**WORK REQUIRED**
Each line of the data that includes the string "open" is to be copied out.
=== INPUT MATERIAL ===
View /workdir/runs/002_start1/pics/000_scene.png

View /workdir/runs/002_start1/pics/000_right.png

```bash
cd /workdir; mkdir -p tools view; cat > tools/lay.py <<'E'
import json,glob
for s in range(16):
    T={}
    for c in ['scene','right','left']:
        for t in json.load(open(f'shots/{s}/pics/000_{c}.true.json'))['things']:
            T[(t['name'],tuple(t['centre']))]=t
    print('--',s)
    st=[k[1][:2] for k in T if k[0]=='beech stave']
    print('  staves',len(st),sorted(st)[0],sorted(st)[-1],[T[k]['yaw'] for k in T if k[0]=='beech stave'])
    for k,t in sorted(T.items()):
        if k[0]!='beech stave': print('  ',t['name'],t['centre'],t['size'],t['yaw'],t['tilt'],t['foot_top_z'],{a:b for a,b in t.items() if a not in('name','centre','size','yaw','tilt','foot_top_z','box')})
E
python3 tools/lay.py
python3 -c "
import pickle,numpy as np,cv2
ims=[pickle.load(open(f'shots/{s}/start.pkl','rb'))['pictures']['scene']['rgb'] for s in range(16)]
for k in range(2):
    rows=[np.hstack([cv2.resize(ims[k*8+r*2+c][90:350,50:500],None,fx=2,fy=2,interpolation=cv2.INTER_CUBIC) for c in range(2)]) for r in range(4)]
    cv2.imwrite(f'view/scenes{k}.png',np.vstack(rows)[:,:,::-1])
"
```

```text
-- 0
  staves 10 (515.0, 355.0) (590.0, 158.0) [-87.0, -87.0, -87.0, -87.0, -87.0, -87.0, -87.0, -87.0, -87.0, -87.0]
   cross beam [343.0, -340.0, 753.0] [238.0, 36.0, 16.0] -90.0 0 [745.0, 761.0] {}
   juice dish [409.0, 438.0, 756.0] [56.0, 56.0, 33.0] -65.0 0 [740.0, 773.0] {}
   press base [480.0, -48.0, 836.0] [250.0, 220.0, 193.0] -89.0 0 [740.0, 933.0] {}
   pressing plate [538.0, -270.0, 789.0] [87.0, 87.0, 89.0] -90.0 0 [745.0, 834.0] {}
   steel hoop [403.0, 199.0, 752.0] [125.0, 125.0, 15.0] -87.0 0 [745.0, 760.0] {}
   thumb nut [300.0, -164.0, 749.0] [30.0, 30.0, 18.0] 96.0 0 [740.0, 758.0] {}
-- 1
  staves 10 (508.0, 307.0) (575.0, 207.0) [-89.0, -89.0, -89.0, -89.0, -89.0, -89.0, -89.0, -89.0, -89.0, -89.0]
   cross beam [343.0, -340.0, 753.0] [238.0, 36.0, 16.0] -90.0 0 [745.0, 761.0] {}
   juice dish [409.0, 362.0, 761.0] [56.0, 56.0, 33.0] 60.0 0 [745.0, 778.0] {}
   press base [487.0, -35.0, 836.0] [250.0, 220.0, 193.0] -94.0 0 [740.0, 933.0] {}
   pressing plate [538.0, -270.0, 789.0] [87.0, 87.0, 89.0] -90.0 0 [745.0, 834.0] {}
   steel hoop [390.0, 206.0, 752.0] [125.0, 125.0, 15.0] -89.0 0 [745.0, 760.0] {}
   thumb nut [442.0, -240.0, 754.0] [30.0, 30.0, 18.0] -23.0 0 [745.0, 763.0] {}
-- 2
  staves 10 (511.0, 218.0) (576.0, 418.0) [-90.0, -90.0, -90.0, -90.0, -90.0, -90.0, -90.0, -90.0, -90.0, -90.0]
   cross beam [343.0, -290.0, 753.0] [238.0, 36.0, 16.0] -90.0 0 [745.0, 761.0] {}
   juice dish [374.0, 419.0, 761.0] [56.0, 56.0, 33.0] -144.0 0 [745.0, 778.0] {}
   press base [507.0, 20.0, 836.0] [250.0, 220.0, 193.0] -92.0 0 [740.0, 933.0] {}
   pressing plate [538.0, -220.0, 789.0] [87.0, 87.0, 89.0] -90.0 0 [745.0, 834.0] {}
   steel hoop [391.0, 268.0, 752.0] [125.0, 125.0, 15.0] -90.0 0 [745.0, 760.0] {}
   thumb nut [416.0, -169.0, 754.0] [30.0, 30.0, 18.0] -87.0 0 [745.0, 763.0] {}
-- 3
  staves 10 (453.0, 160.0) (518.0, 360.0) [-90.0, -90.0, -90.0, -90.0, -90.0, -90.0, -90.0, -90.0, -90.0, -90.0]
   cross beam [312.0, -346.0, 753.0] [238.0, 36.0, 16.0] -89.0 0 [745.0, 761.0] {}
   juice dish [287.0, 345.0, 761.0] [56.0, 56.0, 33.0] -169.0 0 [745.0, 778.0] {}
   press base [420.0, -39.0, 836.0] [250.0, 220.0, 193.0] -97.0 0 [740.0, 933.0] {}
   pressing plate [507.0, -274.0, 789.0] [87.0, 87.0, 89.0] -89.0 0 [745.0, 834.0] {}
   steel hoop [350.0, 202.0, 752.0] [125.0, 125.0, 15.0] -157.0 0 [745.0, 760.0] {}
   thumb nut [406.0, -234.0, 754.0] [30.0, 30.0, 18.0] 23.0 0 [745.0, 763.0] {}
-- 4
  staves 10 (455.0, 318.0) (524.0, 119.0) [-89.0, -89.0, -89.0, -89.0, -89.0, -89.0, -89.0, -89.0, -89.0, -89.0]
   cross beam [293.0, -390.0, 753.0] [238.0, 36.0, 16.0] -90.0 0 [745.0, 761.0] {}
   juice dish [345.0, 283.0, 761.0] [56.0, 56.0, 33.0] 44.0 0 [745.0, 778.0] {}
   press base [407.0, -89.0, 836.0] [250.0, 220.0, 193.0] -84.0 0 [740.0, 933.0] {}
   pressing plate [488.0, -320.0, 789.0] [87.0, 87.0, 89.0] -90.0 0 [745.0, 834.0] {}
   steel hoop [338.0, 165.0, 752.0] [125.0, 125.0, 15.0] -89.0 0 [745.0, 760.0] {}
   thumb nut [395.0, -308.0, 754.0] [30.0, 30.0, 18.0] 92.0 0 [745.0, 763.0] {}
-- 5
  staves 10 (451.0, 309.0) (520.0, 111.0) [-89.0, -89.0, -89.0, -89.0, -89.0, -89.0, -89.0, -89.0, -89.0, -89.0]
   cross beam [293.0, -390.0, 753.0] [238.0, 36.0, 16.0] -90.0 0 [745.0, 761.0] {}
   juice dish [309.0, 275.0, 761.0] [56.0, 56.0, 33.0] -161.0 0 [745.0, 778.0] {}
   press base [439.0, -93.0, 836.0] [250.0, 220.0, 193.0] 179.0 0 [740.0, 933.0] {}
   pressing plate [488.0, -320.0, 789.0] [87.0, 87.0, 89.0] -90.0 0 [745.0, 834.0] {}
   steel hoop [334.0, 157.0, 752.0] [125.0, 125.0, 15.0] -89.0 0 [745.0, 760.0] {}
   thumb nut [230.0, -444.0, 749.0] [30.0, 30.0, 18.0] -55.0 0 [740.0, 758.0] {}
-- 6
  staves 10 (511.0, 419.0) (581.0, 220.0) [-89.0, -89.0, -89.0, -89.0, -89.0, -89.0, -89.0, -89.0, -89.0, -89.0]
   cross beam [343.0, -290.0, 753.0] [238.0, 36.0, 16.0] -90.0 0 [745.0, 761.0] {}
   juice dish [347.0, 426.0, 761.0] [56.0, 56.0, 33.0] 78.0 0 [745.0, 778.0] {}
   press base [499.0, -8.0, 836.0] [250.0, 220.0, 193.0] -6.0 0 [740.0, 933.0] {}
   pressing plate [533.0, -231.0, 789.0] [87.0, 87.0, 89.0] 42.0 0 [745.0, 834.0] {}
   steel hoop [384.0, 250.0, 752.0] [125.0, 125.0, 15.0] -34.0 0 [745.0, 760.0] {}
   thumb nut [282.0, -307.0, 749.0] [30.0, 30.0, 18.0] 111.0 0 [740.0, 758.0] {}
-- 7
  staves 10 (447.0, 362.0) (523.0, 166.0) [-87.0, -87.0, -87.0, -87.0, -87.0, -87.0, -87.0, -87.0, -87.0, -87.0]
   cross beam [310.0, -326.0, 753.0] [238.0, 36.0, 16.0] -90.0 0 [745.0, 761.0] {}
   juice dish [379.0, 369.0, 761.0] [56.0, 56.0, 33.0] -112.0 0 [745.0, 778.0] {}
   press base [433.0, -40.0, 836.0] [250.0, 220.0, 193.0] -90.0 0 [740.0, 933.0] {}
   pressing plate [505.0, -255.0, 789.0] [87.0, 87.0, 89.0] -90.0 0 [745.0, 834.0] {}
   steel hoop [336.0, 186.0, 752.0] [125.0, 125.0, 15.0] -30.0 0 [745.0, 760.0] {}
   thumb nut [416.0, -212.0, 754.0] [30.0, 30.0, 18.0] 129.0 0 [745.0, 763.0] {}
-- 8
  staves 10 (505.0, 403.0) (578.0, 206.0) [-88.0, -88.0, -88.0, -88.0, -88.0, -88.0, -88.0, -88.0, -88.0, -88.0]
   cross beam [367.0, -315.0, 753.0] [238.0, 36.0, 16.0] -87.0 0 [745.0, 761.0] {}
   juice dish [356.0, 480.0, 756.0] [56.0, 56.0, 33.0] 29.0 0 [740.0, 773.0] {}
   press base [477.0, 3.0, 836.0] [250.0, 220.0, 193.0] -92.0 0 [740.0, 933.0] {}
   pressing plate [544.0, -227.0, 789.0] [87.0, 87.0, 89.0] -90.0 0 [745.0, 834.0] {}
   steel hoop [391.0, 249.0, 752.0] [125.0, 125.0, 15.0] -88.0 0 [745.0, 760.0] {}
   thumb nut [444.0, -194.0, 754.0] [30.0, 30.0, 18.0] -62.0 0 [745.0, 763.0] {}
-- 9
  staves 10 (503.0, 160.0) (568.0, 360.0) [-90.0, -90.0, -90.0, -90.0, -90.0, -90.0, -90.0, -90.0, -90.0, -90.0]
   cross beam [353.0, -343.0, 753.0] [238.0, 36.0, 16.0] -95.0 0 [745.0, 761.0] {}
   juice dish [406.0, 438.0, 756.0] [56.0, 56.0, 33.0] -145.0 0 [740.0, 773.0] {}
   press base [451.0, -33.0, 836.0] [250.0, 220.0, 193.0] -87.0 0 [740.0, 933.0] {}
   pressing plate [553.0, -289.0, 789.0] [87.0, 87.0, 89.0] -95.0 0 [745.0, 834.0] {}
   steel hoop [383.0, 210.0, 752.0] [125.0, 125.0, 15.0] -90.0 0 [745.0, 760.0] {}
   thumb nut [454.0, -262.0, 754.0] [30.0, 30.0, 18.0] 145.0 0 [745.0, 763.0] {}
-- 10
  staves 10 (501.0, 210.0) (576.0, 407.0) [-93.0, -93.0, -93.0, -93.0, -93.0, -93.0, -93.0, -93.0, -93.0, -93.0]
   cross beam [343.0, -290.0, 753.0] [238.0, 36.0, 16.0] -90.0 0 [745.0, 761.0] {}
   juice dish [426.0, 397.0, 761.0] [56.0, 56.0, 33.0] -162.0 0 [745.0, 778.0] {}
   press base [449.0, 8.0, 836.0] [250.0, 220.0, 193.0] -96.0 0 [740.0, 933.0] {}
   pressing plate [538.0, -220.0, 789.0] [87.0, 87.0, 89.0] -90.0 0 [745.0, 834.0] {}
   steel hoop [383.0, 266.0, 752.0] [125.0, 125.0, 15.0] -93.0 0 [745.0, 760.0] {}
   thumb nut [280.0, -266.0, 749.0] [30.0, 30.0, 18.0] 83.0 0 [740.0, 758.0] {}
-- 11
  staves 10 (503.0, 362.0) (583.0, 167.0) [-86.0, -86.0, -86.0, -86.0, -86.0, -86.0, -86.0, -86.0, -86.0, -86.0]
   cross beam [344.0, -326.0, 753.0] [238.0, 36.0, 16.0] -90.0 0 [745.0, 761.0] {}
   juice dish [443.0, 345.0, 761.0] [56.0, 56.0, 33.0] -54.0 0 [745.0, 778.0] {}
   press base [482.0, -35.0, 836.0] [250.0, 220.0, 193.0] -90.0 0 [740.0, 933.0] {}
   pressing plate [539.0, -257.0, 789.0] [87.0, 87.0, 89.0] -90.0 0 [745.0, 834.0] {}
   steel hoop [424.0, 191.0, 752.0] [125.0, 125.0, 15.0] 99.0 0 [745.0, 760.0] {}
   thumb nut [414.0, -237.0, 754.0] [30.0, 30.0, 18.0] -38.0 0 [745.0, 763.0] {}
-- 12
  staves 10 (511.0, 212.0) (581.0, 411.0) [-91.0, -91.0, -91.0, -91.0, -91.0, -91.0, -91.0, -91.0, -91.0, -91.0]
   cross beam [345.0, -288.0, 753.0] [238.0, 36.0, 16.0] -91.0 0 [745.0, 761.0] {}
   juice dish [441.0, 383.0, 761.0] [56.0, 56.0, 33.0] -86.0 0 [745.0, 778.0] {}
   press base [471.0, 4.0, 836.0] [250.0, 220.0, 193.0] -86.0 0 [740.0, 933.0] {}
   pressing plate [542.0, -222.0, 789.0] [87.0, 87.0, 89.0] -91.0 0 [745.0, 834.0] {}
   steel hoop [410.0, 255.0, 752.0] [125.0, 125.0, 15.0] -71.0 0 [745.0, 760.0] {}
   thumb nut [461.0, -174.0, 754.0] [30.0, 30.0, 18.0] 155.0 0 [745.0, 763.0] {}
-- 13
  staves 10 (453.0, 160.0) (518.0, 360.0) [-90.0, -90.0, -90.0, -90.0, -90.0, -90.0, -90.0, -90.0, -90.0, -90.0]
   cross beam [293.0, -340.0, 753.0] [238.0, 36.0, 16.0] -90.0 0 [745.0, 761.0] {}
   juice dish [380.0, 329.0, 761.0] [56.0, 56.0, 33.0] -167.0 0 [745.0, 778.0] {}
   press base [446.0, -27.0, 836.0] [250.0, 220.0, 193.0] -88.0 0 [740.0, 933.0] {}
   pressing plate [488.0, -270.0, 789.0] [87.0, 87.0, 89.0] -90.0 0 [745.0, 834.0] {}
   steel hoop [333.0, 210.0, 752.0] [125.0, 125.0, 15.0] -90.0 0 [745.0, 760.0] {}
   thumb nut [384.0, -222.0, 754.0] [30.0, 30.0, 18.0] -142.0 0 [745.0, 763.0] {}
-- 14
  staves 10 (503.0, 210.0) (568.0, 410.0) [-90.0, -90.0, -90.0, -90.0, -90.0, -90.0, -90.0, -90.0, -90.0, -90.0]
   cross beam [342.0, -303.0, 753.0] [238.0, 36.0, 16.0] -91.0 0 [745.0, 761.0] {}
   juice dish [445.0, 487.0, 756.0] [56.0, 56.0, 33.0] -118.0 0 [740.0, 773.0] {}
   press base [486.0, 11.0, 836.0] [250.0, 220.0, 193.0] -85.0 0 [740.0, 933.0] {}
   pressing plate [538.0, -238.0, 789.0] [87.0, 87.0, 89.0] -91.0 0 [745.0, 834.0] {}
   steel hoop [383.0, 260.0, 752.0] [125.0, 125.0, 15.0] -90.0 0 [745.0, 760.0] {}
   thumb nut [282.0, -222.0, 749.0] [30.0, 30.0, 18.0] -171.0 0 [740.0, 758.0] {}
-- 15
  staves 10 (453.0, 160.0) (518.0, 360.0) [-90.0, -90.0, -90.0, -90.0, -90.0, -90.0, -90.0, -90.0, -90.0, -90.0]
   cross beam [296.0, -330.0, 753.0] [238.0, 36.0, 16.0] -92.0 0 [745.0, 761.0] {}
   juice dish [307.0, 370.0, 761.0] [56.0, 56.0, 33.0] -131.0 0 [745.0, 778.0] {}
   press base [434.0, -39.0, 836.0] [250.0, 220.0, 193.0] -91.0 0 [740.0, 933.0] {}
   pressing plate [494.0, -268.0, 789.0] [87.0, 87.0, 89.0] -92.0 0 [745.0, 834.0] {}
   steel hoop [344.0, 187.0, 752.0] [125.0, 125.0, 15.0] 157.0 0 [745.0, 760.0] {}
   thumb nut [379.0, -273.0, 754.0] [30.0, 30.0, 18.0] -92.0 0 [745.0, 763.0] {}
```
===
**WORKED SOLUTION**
        for t in json.load(open(f'shots/{s}/pics/000_{c}.true.json'))['things']:
ims=[pickle.load(open(f'shots/{s}/start.pkl','rb'))['pictures']['scene']['rgb'] for s in range(16)]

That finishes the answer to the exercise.